Saturday, February 12, 2011

A Lesson Learned


{This is a re-post from an earlier NOTE on Facebook}

When I begin a new year, I always remember Virginia Taylor. Like many students, I knew Virginia for a period of years, and then she moved on. I heard from her only one time after she “graduated”, when she wrote an extremely nice letter to my Dean, extolling my virtues (such as they are). However, in my first meeting with Virginia, “my virtues” were still on summer vacation.

I was in my studio, practicing up a storm; and the knock came at my door. I have to admit that when I’m deep into my own mind, I have great difficulty changing gears, and talking to a real human. I schedule a little time in between my practicing and lessons, so I can be totally focused on the student for their lesson. When I’m interrupted, God only knows how I appear to the person at the door; probably not very virtuous.

Virginia was standing there; being used to late teens and early twenty-somethings in a college setting, I wasn’t prepared for the seventy year old lady confronting me. Big smile, extended hand; I just stared, at a loss. It was early August, and I was used to having the music building almost to myself. Roaring through the Liszt Sonata in B Minor, limbs flailing, and heart soaring. After all, that was one of my life’s dreams, to play the Liszt that had appeared so intimidating when I was in school.

“I just retired from 35 years of teaching over in Simsboro, and I promised myself piano lessons. I’ve heard you take new students”. Virginia even knew about the new Louisiana law that gave senior citizens the right to take any college course for $10 per quarter. She needed my permission on her registration. I didn’t tell her "no", but I’m sure it was obvious that I was talking all around her idea, not addressing her promise to herself. I had explained all about the requirements, the juries (performances students were required to give to piano faculty); she just nodded. She seemed really nice, an intelligent lady who had taught for over three decades, so I signed.

When we got started, I discovered that mostly she had played hymns in her Baptist Sunday School; she couldn’t read very well, and her technique looked to be mostly self-taught. I thought her chances were pretty dim. But I didn’t know Virginia. She cut her fingernails; she learned and practiced her scales; she attended my performance classes, and… she cried in her lesson before it was time for her to perform for the other students. She was so scared, and she really had done every other thing I asked.

By the end of the first school year, Virginia was playing in Performance Class; she had played on Recital Hour for the whole student body of music majors. I still had not required a jury of her, but it was time for her to take a jury, or she wouldn’t be admitted to the next level of piano. So, we prepared, and she decided that it might just work.
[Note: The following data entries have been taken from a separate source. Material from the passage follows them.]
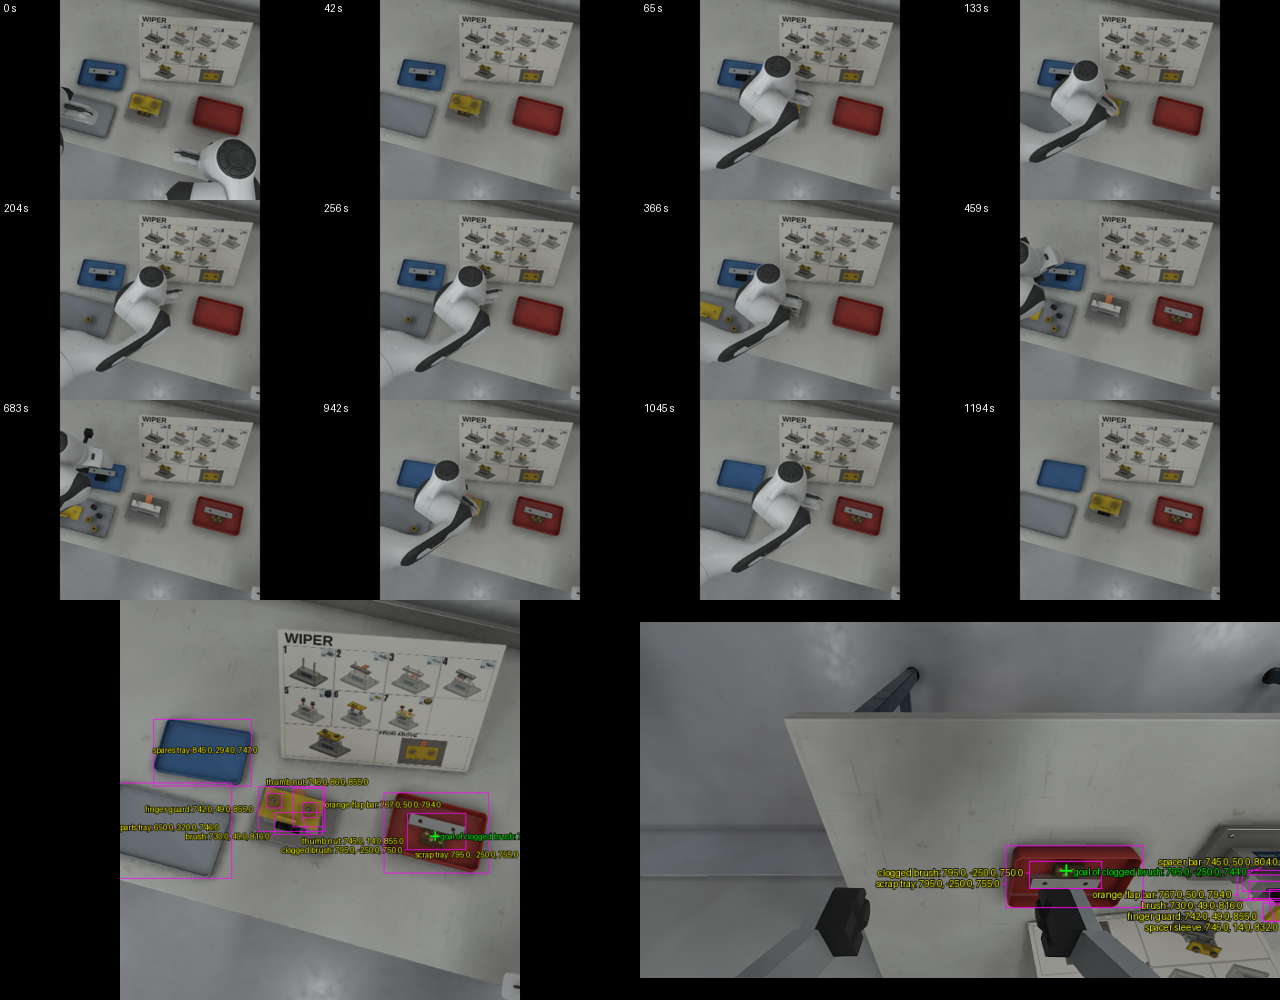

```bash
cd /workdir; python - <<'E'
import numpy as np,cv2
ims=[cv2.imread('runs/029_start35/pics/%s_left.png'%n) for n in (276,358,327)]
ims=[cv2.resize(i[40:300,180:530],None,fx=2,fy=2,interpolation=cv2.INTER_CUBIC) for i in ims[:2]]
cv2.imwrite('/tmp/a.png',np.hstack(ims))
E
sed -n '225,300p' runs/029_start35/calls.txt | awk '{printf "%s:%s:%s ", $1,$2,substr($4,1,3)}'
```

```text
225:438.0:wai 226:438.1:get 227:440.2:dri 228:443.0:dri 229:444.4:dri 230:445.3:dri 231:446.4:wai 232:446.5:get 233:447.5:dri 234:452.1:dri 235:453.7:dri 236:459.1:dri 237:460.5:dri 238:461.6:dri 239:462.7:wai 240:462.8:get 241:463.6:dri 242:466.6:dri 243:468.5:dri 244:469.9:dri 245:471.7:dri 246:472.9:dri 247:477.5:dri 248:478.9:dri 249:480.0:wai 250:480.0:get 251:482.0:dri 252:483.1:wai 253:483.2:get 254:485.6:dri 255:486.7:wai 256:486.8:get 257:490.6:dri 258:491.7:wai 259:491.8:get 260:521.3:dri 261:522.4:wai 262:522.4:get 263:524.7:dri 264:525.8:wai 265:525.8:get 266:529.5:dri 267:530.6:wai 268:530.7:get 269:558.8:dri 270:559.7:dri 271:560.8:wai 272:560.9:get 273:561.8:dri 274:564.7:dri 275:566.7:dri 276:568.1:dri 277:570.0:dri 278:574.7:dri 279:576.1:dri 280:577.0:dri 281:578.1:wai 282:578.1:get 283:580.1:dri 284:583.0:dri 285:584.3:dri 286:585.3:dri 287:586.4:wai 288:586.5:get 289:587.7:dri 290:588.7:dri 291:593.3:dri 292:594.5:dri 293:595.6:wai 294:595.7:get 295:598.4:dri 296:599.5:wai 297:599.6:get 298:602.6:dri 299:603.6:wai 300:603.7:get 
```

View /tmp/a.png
It was about then that she asked if I would come to her senior group at church, to perform for them. I had heard about that group. They were all retired, and their butts never saw the seat of a rocking chair! They were a group focused on keeping the bodies and brains of seniors engaged. I loved that! I knew I’d perform for them. But, I had a (almost virtuous) thought. “Virginia,” I said. “I’ll play for your group, if you will.” We worked up a short program of literature she had mastered over the past year. We even decided to do a duet together for her group.

Virginia did so well! It was just the right balance of friend and the offering of her talent, and her hard work, and the determination the she had. I realized that she never would have been there if it had been up to me. That was probably not the first time I learned from one of my students, but…I still think of Virginia when I begin again, every fall.